As they should be.  I would not want to do the Canal Street hustle and I wouldn’t wish it on anybody else.

Then a Skift story popped into view: “In-Flight Pandering Erodes Airline Passenger Loyalty.” That’s because crews are turning up the heat.

According to Skift, “Several reports on social media share that captains and first officers on American are now making announcements on behalf of flight attendants while last week, a blogger on Boarding Area documented a credit card pitch that was flat-out wrong.”

Ouch.

It gets worse. On Frontier flight attendants now are actively soliciting tips. Bloomberg even asked the airline if, what the hell, is this sanctioned behavior and oh it is.  According to Bloomberg, “‘We appreciate the great work of our flight attendants and know that our customers do as well, so [the payment tablet] gives passengers the option to tip,’ said Frontier spokesman Jonathan Freed.”

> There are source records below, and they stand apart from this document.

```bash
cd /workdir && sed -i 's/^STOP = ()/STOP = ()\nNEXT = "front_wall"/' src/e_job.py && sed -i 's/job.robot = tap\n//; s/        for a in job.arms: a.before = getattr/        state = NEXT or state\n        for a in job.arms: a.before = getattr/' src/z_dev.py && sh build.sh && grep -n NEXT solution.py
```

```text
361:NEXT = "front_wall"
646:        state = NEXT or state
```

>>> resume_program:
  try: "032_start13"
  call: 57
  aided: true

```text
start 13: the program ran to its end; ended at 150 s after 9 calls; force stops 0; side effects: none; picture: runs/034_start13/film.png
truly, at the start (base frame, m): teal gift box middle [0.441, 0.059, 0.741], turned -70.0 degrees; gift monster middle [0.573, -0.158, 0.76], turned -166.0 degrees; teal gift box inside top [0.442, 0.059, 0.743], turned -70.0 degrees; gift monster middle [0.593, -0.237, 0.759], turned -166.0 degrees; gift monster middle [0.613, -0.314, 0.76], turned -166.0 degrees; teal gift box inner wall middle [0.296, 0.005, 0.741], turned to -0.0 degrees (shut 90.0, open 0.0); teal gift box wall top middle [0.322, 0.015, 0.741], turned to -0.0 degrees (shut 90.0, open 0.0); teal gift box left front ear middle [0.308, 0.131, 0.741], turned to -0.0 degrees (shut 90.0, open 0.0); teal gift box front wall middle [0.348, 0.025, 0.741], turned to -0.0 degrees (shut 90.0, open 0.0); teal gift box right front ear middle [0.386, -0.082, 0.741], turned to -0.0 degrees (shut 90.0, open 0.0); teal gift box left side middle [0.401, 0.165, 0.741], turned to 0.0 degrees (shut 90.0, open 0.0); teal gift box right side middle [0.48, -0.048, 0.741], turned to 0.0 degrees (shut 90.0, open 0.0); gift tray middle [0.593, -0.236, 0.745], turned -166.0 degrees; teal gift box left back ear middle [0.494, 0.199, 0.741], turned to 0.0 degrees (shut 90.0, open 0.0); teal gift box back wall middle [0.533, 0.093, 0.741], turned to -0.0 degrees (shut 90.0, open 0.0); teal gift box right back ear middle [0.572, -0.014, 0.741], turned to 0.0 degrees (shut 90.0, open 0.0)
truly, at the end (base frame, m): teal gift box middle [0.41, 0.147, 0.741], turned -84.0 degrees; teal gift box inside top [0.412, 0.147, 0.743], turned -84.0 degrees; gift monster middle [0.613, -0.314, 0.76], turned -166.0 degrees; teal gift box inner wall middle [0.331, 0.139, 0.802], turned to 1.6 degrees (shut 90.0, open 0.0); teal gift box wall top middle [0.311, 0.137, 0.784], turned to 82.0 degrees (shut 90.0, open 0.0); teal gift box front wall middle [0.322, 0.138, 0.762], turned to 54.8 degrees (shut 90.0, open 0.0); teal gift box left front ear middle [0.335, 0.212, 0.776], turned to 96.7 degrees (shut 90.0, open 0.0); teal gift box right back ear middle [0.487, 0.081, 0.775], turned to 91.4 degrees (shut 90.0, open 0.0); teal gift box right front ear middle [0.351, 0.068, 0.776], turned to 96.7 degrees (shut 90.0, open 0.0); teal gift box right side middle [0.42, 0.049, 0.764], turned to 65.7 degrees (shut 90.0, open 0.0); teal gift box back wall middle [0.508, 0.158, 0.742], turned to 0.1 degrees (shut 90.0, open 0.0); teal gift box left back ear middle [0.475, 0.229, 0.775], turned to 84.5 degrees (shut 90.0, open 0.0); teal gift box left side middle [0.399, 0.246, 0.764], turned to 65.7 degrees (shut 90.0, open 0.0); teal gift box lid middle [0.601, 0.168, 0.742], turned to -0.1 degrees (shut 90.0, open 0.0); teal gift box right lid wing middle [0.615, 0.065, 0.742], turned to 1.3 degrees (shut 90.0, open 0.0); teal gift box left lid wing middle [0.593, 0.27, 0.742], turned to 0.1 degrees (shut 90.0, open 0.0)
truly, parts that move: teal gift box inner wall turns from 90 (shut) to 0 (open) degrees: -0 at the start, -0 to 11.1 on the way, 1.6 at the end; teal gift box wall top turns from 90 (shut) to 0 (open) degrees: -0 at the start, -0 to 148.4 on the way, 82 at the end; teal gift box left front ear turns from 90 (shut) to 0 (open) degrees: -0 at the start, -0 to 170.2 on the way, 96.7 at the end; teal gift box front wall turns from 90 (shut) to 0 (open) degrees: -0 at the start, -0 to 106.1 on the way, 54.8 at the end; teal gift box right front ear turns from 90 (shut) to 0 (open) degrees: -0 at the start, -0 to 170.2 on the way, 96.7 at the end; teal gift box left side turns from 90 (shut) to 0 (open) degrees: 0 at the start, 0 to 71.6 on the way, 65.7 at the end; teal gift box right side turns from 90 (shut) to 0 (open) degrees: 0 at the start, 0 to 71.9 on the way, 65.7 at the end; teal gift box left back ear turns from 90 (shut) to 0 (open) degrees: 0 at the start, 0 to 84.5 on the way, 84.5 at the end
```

Word of advice: just don’t. Don’t tip. I have long advocated – indeed lectured on — the importance of tipping hotel housekeepers, bellmen, et. al. but inflight is off limits in my mind. What, should we throw a deuce at the flight attendant when he/she bring us a glass of water? No.

Of course too we are getting ripped off when we buy stuff on a plane. The UK Independent, using data gathered by Kayak, wrote this about inflight purchases: “The report from travel search engine Kayak focused on the food and beverage offerings on Ryanair, easyJet, Jet2, FlyBe and British Airways, comparing staple items on the airlines’ menus with the equivalent at supermarkets Tesco, Asda and Sainsbury’s. Some of the biggest mark-ups were on drinks. A cup of tea on Jet2 was marked up by 8,900 per cent (£2.70 compared to 3p at the supermarket); coffee on a flight with the same airline had a 1,321 per cent mark-up (£2.70/19p).”

The report continued: “EasyJet were found to sell muffins with a 900 per cent mark-up (£2.50 compared to 25p) and chocolate bars for 260 per cent more (£1.80 compared to 50p).”

And then a tip on top makes sense?

You think it’s bad on United, American, BA, et. al.? It could get worse. Korea Air apparently wins the title as the most successful inflight shiller, garnering some $143 million in 2018 inflight sales.

Mainly Korea Air rings its cash registers selling cosmetics, booze and health supplements.

Don’t think this goes unnoticed in Chicago, Atlanta, or Dallas. The Big 3 US carriers have to be enviously eyeing this easy money. That’s why my guess is that more of this 30,000 ft retail is coming our way as carriers look for ever more “imaginative” ways to sell to a captive audience. Of course nobody reads the seatback shopping catalog anymore – is there still one? – and nobody reads the inflight magazine, so now the airlines have decided to put stuff to buy in our faces, literally.

But I can tell you this: I do not remember the last thing I bought on a plane.  I have a faded memory of buying a carton of Silk Cut smokes on a BA flight years ago but that was when smoking inflight was okay and also when I still smoked (I quit in 2001) so forgive my haziness.

If we don’t buy stuff they won’t try to sell it to us.

Say that again, say it loud, say it proud.

Just don’t buy and they will quit.

Eventually.

Meantime, earplugs will block the din out.  That’s my advice.

4 thoughts on “The Inflight Retail Hustle”

  1. I’ve flown on the legacy domestics over the years when I didn’t have other options, but have been a loyal SWA flier for decades.

    People may not like the lack of a first class cabin, but I don’t get dunned for tips, nor do the flight attendants try to sell me beachfront in Arizona, or any other foolishness.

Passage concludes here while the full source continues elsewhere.